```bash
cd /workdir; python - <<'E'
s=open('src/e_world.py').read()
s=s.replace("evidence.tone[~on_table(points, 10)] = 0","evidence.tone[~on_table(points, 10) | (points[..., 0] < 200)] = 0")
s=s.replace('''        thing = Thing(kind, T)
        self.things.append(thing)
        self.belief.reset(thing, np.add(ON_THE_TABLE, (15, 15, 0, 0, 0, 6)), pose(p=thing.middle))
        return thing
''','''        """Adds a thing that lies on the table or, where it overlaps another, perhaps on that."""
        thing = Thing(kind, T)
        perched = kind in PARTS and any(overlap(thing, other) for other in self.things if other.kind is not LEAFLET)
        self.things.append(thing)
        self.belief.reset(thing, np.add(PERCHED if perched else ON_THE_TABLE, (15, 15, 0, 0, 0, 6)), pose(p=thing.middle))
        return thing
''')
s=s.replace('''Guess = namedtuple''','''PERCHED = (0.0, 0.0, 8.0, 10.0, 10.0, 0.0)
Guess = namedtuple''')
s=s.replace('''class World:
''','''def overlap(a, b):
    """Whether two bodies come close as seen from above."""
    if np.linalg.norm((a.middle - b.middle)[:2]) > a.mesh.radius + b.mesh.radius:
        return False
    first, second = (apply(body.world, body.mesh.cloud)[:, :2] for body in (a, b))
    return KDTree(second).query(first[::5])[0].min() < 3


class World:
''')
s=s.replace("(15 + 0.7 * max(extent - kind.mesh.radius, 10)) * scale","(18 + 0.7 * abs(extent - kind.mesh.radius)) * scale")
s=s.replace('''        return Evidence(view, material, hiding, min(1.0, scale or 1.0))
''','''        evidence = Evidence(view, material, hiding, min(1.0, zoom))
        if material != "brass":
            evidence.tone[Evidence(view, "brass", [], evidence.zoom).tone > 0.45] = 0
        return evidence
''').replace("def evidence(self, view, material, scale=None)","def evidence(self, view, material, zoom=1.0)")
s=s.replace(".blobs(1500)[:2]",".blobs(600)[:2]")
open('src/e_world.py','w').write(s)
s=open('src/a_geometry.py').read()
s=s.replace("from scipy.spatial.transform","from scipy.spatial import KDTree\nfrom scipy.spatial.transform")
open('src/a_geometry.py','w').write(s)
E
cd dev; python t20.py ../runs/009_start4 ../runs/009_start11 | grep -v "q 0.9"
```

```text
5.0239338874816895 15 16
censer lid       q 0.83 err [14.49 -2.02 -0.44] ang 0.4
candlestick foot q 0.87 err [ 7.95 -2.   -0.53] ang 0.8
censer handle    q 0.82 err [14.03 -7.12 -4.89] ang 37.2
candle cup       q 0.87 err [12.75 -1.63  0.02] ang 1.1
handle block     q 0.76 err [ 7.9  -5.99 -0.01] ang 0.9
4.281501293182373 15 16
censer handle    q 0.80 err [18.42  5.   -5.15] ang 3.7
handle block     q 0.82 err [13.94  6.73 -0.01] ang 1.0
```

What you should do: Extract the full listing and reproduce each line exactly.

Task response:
```bash
cd /workdir; python - <<'E'
s=open('src/e_world.py').read()
s=s.replace("evidence.tone[~on_table(points, 10)] = 0","evidence.tone[~on_table(points, 10) | (points[..., 0] < 200)] = 0")
s=s.replace('''        thing = Thing(kind, T)
        self.things.append(thing)
        self.belief.reset(thing, np.add(ON_THE_TABLE, (15, 15, 0, 0, 0, 6)), pose(p=thing.middle))
        return thing
''','''        """Adds a thing that lies on the table or, where it overlaps another, perhaps on that."""
        thing = Thing(kind, T)
        perched = kind in PARTS and any(overlap(thing, other) for other in self.things if other.kind is not LEAFLET)
        self.things.append(thing)
        self.belief.reset(thing, np.add(PERCHED if perched else ON_THE_TABLE, (15, 15, 0, 0, 0, 6)), pose(p=thing.middle))
        return thing
''')
s=s.replace('''Guess = namedtuple''','''PERCHED = (0.0, 0.0, 8.0, 10.0, 10.0, 0.0)
Guess = namedtuple''')
s=s.replace('''class World:
''','''def overlap(a, b):
    """Whether two bodies come close as seen from above."""
    if np.linalg.norm((a.middle - b.middle)[:2]) > a.mesh.radius + b.mesh.radius:
        return False
    first, second = (apply(body.world, body.mesh.cloud)[:, :2] for body in (a, b))
    return KDTree(second).query(first[::5])[0].min() < 3


class World:
''')
s=s.replace("(15 + 0.7 * max(extent - kind.mesh.radius, 10)) * scale","(18 + 0.7 * abs(extent - kind.mesh.radius)) * scale")
s=s.replace('''        return Evidence(view, material, hiding, min(1.0, scale or 1.0))
''','''        evidence = Evidence(view, material, hiding, min(1.0, zoom))
        if material != "brass":
            evidence.tone[Evidence(view, "brass", [], evidence.zoom).tone > 0.45] = 0
        return evidence
''').replace("def evidence(self, view, material, scale=None)","def evidence(self, view, material, zoom=1.0)")
s=s.replace(".blobs(1500)[:2]",".blobs(600)[:2]")
open('src/e_world.py','w').write(s)
s=open('src/a_geometry.py').read()
s=s.replace("from scipy.spatial.transform","from scipy.spatial import KDTree\nfrom scipy.spatial.transform")
open('src/a_geometry.py','w').write(s)
E
cd dev; python t20.py ../runs/009_start4 ../runs/009_start11 | grep -v "q 0.9"
```

```text
5.0239338874816895 15 16
censer lid       q 0.83 err [14.49 -2.02 -0.44] ang 0.4
candlestick foot q 0.87 err [ 7.95 -2.   -0.53] ang 0.8
censer handle    q 0.82 err [14.03 -7.12 -4.89] ang 37.2
candle cup       q 0.87 err [12.75 -1.63  0.02] ang 1.1
handle block     q 0.76 err [ 7.9  -5.99 -0.01] ang 0.9
4.281501293182373 15 16
censer handle    q 0.80 err [18.42  5.   -5.15] ang 3.7
handle block     q 0.82 err [13.94  6.73 -0.01] ang 1.0
```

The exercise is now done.